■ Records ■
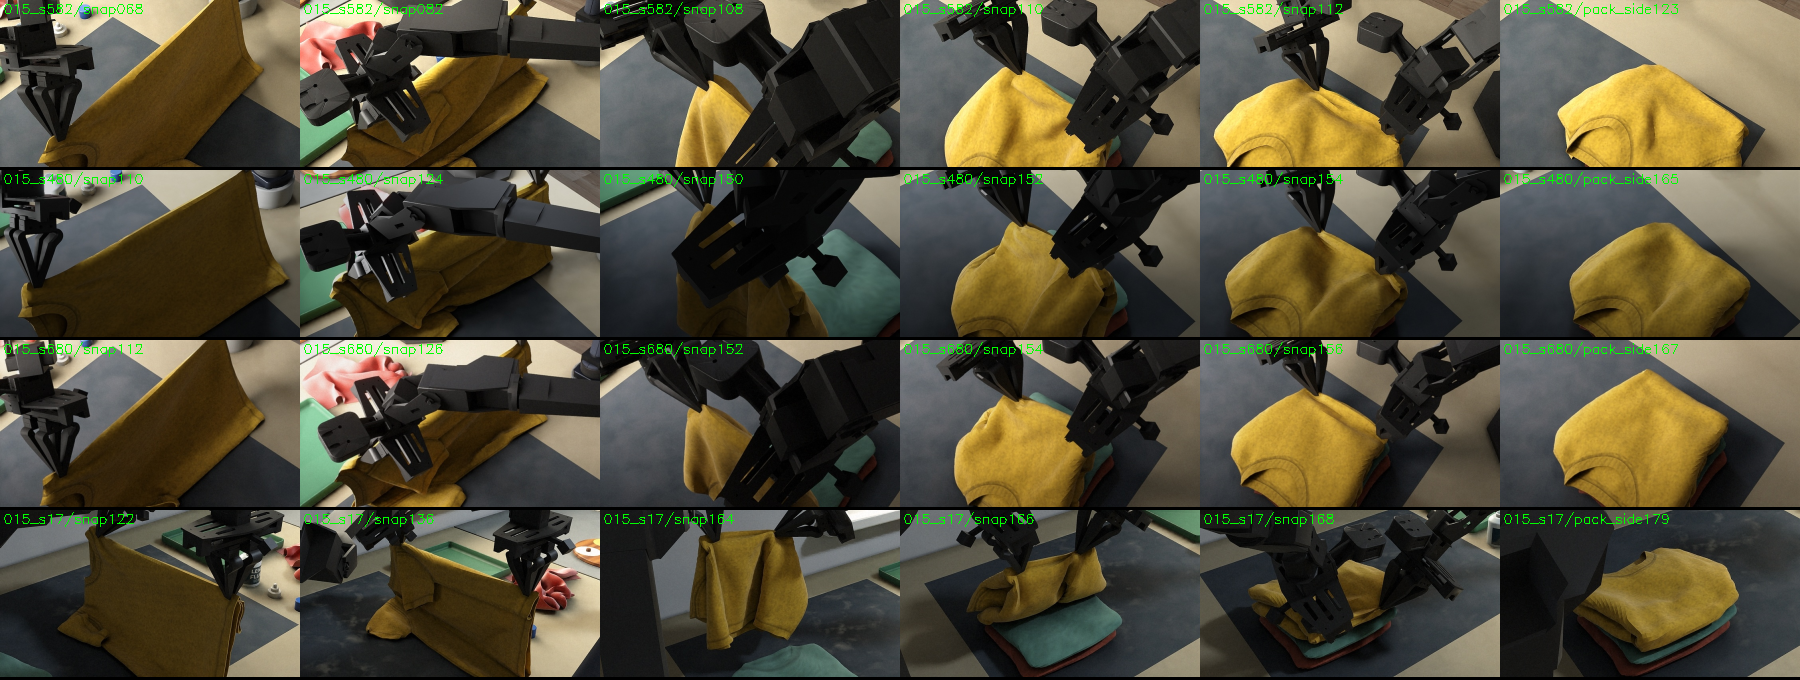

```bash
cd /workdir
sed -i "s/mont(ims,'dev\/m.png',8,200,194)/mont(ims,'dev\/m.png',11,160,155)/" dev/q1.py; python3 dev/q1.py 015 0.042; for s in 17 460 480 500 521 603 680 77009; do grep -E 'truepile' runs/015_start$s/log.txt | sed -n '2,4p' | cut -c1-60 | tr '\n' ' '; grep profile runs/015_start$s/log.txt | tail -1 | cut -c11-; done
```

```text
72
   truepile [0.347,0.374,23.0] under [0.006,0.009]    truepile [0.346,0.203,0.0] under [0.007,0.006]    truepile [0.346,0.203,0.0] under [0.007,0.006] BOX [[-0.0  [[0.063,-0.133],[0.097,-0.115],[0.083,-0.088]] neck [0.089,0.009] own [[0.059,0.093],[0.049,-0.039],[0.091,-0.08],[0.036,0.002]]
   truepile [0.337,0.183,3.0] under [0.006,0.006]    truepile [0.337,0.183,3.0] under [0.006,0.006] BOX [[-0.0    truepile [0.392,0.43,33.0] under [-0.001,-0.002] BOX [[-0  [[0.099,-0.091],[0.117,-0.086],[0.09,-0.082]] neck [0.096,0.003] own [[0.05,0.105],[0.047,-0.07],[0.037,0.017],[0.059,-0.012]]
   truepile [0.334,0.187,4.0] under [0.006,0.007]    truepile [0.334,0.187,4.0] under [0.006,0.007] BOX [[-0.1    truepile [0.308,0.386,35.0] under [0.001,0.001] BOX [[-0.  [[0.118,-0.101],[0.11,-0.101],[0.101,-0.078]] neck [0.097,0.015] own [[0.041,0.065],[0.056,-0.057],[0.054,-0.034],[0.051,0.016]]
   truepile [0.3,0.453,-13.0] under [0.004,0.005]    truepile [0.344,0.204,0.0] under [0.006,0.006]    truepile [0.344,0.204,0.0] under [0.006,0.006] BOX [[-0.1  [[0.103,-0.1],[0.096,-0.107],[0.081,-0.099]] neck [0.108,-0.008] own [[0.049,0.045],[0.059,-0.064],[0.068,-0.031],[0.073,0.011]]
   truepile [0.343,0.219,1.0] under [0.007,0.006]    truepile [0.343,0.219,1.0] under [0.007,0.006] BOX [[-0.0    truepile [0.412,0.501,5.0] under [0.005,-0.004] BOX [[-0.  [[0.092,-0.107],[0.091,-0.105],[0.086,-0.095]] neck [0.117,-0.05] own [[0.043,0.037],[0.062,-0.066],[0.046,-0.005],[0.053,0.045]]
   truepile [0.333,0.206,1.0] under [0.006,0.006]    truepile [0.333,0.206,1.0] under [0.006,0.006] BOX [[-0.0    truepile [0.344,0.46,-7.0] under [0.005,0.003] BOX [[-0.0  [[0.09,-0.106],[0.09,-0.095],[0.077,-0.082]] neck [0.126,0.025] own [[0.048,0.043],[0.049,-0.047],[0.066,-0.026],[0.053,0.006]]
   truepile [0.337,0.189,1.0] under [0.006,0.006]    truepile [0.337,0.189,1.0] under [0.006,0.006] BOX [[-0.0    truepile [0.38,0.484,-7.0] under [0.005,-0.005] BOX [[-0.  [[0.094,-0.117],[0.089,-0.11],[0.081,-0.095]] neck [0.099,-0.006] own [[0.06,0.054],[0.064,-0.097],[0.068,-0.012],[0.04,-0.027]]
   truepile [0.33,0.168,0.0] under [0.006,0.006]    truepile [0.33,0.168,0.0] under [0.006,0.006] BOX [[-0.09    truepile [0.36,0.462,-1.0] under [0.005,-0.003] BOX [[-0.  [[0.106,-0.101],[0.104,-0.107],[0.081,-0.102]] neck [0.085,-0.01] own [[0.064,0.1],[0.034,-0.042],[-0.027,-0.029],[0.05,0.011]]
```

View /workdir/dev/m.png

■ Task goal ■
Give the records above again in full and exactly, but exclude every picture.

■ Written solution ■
```bash
cd /workdir
sed -i "s/mont(ims,'dev\/m.png',8,200,194)/mont(ims,'dev\/m.png',11,160,155)/" dev/q1.py; python3 dev/q1.py 015 0.042; for s in 17 460 480 500 521 603 680 77009; do grep -E 'truepile' runs/015_start$s/log.txt | sed -n '2,4p' | cut -c1-60 | tr '\n' ' '; grep profile runs/015_start$s/log.txt | tail -1 | cut -c11-; done
```

```text
72
   truepile [0.347,0.374,23.0] under [0.006,0.009]    truepile [0.346,0.203,0.0] under [0.007,0.006]    truepile [0.346,0.203,0.0] under [0.007,0.006] BOX [[-0.0  [[0.063,-0.133],[0.097,-0.115],[0.083,-0.088]] neck [0.089,0.009] own [[0.059,0.093],[0.049,-0.039],[0.091,-0.08],[0.036,0.002]]
   truepile [0.337,0.183,3.0] under [0.006,0.006]    truepile [0.337,0.183,3.0] under [0.006,0.006] BOX [[-0.0    truepile [0.392,0.43,33.0] under [-0.001,-0.002] BOX [[-0  [[0.099,-0.091],[0.117,-0.086],[0.09,-0.082]] neck [0.096,0.003] own [[0.05,0.105],[0.047,-0.07],[0.037,0.017],[0.059,-0.012]]
   truepile [0.334,0.187,4.0] under [0.006,0.007]    truepile [0.334,0.187,4.0] under [0.006,0.007] BOX [[-0.1    truepile [0.308,0.386,35.0] under [0.001,0.001] BOX [[-0.  [[0.118,-0.101],[0.11,-0.101],[0.101,-0.078]] neck [0.097,0.015] own [[0.041,0.065],[0.056,-0.057],[0.054,-0.034],[0.051,0.016]]
   truepile [0.3,0.453,-13.0] under [0.004,0.005]    truepile [0.344,0.204,0.0] under [0.006,0.006]    truepile [0.344,0.204,0.0] under [0.006,0.006] BOX [[-0.1  [[0.103,-0.1],[0.096,-0.107],[0.081,-0.099]] neck [0.108,-0.008] own [[0.049,0.045],[0.059,-0.064],[0.068,-0.031],[0.073,0.011]]
   truepile [0.343,0.219,1.0] under [0.007,0.006]    truepile [0.343,0.219,1.0] under [0.007,0.006] BOX [[-0.0    truepile [0.412,0.501,5.0] under [0.005,-0.004] BOX [[-0.  [[0.092,-0.107],[0.091,-0.105],[0.086,-0.095]] neck [0.117,-0.05] own [[0.043,0.037],[0.062,-0.066],[0.046,-0.005],[0.053,0.045]]
   truepile [0.333,0.206,1.0] under [0.006,0.006]    truepile [0.333,0.206,1.0] under [0.006,0.006] BOX [[-0.0    truepile [0.344,0.46,-7.0] under [0.005,0.003] BOX [[-0.0  [[0.09,-0.106],[0.09,-0.095],[0.077,-0.082]] neck [0.126,0.025] own [[0.048,0.043],[0.049,-0.047],[0.066,-0.026],[0.053,0.006]]
   truepile [0.337,0.189,1.0] under [0.006,0.006]    truepile [0.337,0.189,1.0] under [0.006,0.006] BOX [[-0.0    truepile [0.38,0.484,-7.0] under [0.005,-0.005] BOX [[-0.  [[0.094,-0.117],[0.089,-0.11],[0.081,-0.095]] neck [0.099,-0.006] own [[0.06,0.054],[0.064,-0.097],[0.068,-0.012],[0.04,-0.027]]
   truepile [0.33,0.168,0.0] under [0.006,0.006]    truepile [0.33,0.168,0.0] under [0.006,0.006] BOX [[-0.09    truepile [0.36,0.462,-1.0] under [0.005,-0.003] BOX [[-0.  [[0.106,-0.101],[0.104,-0.107],[0.081,-0.102]] neck [0.085,-0.01] own [[0.064,0.1],[0.034,-0.042],[-0.027,-0.029],[0.05,0.011]]
```

View /workdir/dev/m.png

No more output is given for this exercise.